After the close, ADBE, ZTO, and FIVE reported beats on both the revenue and the earnings line. Meanwhile, AE and TPC missed on revenue while reporting in-line on earnings (although both were losses). It is worth noting that TPC reduced its forward guidance.
Overnight, Asian markets leaned heavily to the red side, with only New Zealand (+0.70%) and India (+0.08%) managing to stay green. Meanwhile, Hong Kong (-1.72%), Shenzhen (-1.54%), and Australia (-1.46%) led the region lower. In Europe, we see the opposite picture taking shape at midday. Only Denmark (-0.53%) and Russia (-0.05%) are in the red, while the FTSE (+0.77%), DAX (+0.35%), and CAC (+0.56%) are leading the region higher in early afternoon trade. As of 7:30 am, US Futures are pointing toward a mixed but generally down start to the day. The DIA implies a -0.48% open, the SPY is implying a -0.38% open, and the QQQ implies a +0.09% open at this hour. At the same time, 10-year bond yields are lower again to 3.468% and Oil (WTI) is off fractionally to $67.38/barrel in early trading.
The major economic news events scheduled for Thursday include February Building Permits, Feb. Housing Starts, Feb. Export Price Index, Feb. Import Price Index, Weekly Initial Jobless Claims, and Philly Fed Mfg. Index (all at 8:30 am). The major earnings reports scheduled for the day include ASO, DG, GIII, MOMO, JBL, BEKE, LE, SIG, TITN, and WSM before the opening bell. Then after the close, FDX reports.
In economic news later this week, on Friday, Feb. Industrial Production, and Michigan Consumer Sentiment are reported. Meanwhile, in earnings later this week, on Friday, AQN and XPEV report.
So far this morning, SIG, BEKE, MOMO, OEZVY, and PLCE all reported beats on the revenue and earnings lines. Meanwhile, DG and DBI missed on the revenue line while beating on earnings. On the other side, GIII and LE both beat on revenue while missing on the earnings line. (JBL, WSM, and ASO report later in the morning.) It is worth noting that BEKE raised its forward guidance while DBI, GIII, MOMO, and PLCE lowered forward guidance.

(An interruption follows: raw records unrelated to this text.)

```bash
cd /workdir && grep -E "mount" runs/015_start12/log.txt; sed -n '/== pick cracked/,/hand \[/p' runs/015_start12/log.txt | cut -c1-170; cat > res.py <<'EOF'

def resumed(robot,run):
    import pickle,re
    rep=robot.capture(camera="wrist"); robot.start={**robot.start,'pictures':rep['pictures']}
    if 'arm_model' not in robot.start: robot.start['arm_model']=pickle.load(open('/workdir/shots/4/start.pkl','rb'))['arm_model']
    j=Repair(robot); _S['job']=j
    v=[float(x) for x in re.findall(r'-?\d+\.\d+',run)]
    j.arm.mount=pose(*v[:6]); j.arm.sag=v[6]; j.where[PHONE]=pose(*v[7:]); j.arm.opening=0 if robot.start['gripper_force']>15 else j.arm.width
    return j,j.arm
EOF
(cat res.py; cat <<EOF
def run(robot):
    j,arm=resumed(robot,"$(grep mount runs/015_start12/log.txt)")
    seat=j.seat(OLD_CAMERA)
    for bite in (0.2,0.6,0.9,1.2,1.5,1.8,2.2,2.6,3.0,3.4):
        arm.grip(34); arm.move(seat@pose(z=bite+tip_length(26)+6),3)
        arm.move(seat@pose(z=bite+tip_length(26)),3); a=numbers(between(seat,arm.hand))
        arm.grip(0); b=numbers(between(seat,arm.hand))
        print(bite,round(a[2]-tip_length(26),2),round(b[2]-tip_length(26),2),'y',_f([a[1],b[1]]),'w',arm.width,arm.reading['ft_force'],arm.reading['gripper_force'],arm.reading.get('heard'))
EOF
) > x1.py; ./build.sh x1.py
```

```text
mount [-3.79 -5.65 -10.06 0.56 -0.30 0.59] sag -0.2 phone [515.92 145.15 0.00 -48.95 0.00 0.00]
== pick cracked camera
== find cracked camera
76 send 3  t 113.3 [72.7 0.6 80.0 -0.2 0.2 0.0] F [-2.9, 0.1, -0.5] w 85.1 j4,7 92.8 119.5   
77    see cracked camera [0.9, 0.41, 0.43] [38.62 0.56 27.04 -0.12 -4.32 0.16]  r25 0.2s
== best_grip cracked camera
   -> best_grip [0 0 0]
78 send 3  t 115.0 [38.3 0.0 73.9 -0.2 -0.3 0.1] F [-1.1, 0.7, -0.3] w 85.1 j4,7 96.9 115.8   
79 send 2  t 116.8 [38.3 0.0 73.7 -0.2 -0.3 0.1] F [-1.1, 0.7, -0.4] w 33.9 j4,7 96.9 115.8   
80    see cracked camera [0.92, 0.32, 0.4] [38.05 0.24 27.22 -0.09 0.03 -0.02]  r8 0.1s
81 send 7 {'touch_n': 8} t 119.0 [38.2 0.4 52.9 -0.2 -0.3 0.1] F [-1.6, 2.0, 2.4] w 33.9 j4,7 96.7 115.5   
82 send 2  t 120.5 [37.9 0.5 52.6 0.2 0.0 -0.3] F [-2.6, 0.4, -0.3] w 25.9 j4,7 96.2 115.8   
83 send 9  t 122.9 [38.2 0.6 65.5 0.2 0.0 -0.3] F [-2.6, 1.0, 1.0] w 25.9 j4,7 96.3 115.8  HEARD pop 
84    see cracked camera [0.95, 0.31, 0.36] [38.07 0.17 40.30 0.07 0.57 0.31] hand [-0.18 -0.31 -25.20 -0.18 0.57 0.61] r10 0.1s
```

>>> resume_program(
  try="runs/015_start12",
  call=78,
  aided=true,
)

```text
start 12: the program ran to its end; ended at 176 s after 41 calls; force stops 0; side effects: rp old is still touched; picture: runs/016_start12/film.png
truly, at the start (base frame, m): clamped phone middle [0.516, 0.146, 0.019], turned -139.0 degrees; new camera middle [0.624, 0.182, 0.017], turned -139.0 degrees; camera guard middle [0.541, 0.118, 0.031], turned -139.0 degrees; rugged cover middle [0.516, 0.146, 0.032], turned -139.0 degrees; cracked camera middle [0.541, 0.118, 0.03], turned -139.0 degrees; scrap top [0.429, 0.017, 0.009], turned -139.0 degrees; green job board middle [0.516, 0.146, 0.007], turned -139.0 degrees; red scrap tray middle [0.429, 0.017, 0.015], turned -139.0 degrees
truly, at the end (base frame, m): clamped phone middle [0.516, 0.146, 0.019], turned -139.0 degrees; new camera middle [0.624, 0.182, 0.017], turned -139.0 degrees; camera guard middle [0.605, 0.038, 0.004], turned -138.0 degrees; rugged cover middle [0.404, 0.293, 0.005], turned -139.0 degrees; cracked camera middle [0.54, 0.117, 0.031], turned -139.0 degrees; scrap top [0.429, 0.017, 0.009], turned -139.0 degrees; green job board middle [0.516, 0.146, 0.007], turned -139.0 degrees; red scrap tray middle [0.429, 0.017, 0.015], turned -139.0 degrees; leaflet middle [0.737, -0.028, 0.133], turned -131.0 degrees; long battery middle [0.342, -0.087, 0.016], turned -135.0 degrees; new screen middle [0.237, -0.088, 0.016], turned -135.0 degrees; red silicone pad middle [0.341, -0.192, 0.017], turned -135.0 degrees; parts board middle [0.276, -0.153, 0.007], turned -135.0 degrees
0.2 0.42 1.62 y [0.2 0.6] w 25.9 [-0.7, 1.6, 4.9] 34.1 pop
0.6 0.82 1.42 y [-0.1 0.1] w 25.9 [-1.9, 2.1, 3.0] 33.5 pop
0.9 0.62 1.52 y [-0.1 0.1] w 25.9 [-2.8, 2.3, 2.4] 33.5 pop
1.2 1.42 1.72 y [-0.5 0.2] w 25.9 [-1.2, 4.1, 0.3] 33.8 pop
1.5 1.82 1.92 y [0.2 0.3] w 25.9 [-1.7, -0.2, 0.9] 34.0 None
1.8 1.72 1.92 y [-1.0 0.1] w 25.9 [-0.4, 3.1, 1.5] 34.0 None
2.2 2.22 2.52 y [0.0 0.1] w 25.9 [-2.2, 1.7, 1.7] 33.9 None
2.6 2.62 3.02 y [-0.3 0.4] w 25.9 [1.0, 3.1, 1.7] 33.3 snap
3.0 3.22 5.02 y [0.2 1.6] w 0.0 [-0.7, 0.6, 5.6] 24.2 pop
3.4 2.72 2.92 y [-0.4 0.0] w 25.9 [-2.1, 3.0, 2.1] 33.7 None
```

In late-breaking bank news, CS soared overnight on more details. The Swiss bank regulators announced that CS meets all capital and liquidity requirements and the Swiss National Bank said it has loaned CS $54 billion. CS stock was up as much as 24% in the US premarket session before fading to up 5.5% after soaring 30% at the European open. Meanwhile, regional bank FRC was cut to “junk credit status” by two rating agencies (S&P and Fitch) Wednesday and overnight announced it is seeking “strategic alternatives” including the sale of the company. Elsewhere, it was announced last night that GS received $100 million for its part in trying to broker the sale of SIVB and for buying SIVB bonds as part of last-ditch efforts to save the bank. (At least one US Senator is demanding investigation and potential clawbacks since GS was on both sides of the sale of those bonds.) In other GS news, they raised their odds of a US recession to 35% based on the banking crisis.
With that background, premarkets have faded from early apparent moves higher (following Europe). Ahead of the morning data, it looks like we are in a flat, wait-and-see, mood. The most that can be said of the action this week might be that the large-cap indices are in a choppy consolidation for the last 4-5 days. Meanwhile, the QQQ is trying to pull the market a bit higher. Overextension is not an issue this morning. However, choosing a direction and getting some follow-through is an issue. Expect more volatility as the banking saga plays out with ever more shoes dropping and corresponding “all is well” signs. Be careful and either quick or slow and able to take short-term pressure in your trading.
As always, be deliberate and disciplined…but don’t be stubborn. If you have a loss, admit you were wrong and take that loss before it gets out of hand. And when the price does move in your direction, always move your stops in your favor and take a little profit off the table. You have to keep the “Legend of the man in the green bathrobe” in mind. In a winning situation, it is NOT HOUSE MONEY you’re betting, it’s YOUR MONEY! There is absolutely no reason to keep raising your bet (risk) size just because you’ve had a win. Finally, remember that trading is not a hobby. It’s a job. The money is real and so is the risk. So, treat it that way. Do the work and follow the process. Stick to your trading rules, trade with the trend, and take those profits when you have them. Do the work!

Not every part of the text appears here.